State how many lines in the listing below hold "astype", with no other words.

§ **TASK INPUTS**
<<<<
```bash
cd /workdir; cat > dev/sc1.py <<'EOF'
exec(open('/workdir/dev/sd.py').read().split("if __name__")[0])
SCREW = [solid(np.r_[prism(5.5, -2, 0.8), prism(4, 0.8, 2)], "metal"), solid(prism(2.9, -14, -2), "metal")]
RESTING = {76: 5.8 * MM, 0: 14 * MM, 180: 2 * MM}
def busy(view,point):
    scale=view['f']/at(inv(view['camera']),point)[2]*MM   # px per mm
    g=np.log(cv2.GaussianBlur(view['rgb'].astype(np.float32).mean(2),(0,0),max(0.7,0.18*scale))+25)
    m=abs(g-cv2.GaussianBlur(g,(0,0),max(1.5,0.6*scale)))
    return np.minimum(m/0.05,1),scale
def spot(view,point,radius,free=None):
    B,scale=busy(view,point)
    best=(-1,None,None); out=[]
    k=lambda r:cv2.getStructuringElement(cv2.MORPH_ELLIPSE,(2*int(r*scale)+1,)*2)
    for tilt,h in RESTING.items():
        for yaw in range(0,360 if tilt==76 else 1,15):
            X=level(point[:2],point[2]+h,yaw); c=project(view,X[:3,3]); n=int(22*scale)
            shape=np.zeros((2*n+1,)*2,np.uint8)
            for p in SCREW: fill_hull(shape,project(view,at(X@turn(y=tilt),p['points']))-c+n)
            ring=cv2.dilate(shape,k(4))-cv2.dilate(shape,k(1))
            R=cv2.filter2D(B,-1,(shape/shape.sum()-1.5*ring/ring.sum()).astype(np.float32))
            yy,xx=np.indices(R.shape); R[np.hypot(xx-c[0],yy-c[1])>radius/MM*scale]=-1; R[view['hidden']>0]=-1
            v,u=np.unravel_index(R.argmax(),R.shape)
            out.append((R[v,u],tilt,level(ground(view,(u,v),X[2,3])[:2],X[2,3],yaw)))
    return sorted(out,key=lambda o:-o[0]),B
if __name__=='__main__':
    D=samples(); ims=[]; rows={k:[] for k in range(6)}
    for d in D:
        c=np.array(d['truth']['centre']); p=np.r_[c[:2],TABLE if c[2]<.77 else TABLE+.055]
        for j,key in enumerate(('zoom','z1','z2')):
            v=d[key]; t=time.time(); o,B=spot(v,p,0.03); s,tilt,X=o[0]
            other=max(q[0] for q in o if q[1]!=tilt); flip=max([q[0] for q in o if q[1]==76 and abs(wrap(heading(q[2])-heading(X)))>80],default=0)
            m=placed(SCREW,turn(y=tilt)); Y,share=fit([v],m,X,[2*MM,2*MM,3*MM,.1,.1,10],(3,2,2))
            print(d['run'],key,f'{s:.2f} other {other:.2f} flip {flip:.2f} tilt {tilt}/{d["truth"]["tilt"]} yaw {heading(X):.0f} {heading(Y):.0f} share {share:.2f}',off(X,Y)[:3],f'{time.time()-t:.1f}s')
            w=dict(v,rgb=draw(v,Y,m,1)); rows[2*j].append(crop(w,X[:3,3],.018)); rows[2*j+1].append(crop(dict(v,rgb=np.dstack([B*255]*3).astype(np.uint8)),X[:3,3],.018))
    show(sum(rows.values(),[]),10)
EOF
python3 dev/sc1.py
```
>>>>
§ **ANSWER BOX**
3